Jimson Harvest Editor said...

Jamestown’s Quatercentenary has stirred a few Americans to once again appreciate its singular place in our history. However, despite the proliferation of books, articles and chronicles that have appeared for this 400th anniversary, we still have a national lack of awareness for its most important heritage. Most of the commentators on and planners of the events seem to be overly wrapped up in who was “first!” to do what, and stitching together recognitions of supposedly cultural contributions that ride the coattails of what really are our most significant legacies from Jamestowne.

Fred Fausz is right on target with his observations and criticism of the Commonwealth of Virginia’s failure to offer an honest and meaningful understanding of Jamestowne’s vital place in our nation’s history and missing a wonderful opportunity to establish its legacies as relevant to all Americans today. The continuing mythologies and repetitious historical inaccuracies he talks to only add to the overburden that must be removed to get to what is the most meaningful story that Jamestowne has to tell us.

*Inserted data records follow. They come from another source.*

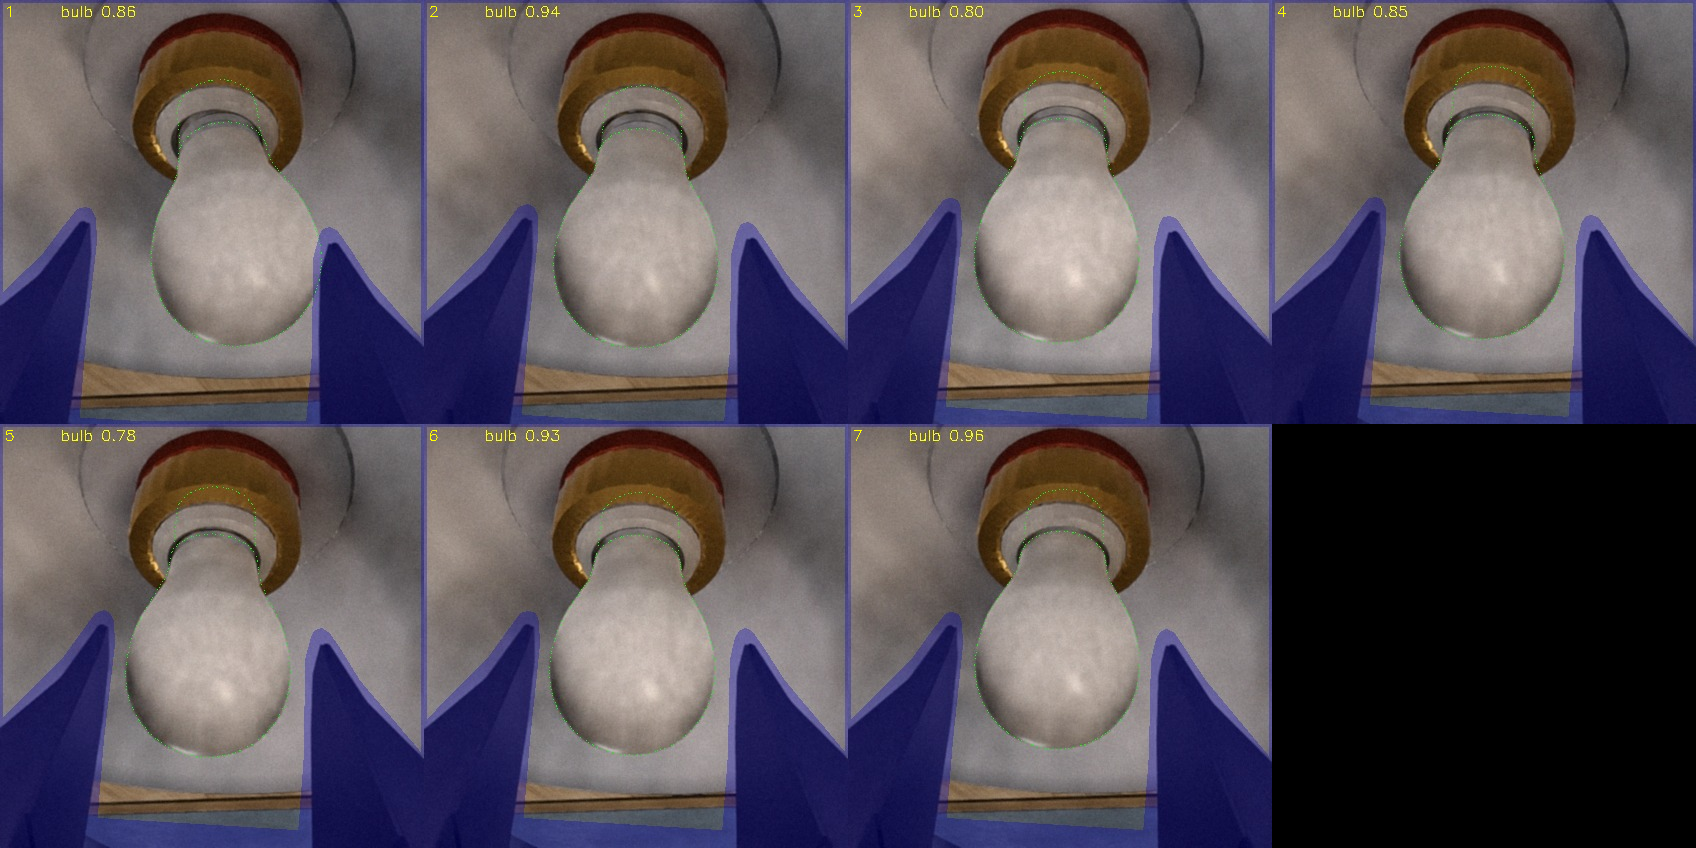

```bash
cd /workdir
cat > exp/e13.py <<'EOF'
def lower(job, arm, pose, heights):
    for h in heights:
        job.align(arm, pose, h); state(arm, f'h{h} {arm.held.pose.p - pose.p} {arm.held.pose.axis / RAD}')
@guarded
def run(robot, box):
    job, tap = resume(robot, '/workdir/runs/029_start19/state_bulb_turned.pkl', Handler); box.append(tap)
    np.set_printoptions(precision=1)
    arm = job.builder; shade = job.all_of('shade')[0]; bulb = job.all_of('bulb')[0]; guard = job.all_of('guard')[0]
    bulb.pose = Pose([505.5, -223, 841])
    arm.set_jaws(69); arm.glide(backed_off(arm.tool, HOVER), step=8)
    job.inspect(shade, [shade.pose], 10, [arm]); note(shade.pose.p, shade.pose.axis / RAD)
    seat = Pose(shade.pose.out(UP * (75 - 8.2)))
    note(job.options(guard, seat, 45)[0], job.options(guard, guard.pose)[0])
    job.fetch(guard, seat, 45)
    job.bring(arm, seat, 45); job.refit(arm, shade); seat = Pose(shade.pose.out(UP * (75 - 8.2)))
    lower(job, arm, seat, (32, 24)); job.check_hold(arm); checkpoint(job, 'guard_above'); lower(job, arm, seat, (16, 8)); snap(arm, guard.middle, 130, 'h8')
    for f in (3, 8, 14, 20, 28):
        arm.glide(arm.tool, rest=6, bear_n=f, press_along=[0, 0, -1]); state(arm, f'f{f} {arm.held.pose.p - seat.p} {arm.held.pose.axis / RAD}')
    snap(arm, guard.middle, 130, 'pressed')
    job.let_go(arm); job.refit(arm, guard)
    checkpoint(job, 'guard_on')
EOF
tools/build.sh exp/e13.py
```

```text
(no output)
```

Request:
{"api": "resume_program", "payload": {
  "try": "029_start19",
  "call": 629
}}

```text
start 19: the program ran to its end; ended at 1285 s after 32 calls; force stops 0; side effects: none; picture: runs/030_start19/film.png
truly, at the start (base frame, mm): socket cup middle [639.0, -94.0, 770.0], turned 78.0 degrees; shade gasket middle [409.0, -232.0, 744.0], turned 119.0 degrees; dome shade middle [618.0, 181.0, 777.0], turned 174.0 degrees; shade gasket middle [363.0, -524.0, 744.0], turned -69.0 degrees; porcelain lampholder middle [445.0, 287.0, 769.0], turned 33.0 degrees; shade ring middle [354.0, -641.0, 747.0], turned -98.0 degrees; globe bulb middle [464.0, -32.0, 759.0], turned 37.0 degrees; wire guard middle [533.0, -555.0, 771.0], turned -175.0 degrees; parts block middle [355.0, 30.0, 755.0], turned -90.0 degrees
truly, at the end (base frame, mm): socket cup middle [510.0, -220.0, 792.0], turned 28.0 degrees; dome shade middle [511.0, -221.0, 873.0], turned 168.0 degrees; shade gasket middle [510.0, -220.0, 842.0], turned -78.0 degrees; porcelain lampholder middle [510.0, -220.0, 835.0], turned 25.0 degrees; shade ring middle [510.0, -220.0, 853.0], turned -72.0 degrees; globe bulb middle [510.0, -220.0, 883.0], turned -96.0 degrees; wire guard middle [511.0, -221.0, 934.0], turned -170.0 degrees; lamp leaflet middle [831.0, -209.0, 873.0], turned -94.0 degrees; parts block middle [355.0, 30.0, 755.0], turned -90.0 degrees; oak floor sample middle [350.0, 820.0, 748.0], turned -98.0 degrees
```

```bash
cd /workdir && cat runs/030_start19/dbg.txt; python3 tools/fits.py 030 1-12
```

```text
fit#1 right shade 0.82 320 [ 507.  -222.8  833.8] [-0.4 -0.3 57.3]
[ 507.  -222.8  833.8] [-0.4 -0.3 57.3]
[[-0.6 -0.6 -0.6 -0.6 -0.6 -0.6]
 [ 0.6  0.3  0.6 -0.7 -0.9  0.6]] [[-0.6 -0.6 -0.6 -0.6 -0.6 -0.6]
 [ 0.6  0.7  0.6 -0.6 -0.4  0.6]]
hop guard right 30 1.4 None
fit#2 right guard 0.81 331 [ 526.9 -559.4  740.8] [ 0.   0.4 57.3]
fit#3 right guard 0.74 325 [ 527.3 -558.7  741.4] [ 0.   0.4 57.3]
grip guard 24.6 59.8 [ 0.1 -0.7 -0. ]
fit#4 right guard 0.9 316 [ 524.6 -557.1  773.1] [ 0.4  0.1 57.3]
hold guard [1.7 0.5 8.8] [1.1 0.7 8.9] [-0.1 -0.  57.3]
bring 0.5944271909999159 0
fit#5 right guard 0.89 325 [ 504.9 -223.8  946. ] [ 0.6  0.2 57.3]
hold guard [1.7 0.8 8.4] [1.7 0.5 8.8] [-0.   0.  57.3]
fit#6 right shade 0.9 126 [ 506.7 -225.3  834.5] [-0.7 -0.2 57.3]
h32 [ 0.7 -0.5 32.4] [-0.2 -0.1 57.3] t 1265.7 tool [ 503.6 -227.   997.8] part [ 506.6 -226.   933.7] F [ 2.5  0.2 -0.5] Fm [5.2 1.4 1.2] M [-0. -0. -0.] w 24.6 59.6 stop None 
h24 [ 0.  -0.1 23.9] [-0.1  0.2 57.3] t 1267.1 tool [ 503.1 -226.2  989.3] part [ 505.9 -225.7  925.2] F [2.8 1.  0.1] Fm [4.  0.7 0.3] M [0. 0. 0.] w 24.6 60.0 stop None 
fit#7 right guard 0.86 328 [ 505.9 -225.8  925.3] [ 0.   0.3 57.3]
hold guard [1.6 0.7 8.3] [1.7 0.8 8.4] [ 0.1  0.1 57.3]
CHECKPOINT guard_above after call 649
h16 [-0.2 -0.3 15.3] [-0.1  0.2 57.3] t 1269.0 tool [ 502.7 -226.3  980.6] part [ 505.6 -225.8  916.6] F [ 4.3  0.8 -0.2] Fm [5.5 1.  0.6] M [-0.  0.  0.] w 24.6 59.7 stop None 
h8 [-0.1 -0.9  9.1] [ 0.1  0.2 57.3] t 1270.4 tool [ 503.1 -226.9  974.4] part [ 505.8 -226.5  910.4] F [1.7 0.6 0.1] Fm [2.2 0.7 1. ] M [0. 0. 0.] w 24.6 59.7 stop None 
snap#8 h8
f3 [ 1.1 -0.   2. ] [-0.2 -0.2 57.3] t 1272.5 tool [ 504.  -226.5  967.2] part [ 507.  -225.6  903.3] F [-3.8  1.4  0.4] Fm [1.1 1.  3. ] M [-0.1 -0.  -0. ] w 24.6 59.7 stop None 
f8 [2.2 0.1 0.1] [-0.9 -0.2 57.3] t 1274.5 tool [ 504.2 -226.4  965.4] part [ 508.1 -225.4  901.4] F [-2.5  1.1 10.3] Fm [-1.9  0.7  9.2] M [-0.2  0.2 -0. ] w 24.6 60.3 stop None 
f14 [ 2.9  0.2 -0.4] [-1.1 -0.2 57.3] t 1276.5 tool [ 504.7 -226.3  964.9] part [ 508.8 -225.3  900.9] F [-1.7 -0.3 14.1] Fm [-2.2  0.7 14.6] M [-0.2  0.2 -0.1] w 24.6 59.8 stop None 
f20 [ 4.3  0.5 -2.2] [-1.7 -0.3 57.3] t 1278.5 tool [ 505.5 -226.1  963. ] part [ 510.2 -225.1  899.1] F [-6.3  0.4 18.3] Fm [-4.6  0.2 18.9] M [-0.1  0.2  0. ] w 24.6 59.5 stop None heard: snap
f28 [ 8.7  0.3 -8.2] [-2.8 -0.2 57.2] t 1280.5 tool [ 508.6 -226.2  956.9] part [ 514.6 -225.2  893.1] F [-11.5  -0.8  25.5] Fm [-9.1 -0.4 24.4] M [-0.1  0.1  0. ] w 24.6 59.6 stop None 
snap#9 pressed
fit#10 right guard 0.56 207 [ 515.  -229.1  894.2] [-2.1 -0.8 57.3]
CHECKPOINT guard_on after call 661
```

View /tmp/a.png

We must recognize that most historians have long treated Jamestown as almost a side issue, not attaching long-term importance to it, but only as a trivia “first” and also have not, with very few exceptions, looked at its relevancy for subsequent generations of Americans and us today.

So, of what long-term importance is Jamestown as a transformational event in our nation’s history? What legacies has it left us? Why is Jamestown relevant for us in 2007?

William Kelso's recent discoveries on the Jamestown site and better, modern methods of research into the conditions of the colony, as are being used by Karen Kupperman, Seth Mallios and others, are forcing historians to re-examine what they thought they knew about Jamestown’s earliest years, and about what really was happening there in the larger context of our colonial history.

The 100-plus English explorers who came ashore on in May 1607 were the first of over seven thousand English settlers who followed them over the next two decades, of whom only one of seven would survive. Those survivors established what would become called the seedbed of the American nation and its first experiment in democracy.

By 1620, or within thirteen years of their landing, we often must be reminded that they cultivated some of our most important and enduring legacies that never seem to part of what we teach students of its history.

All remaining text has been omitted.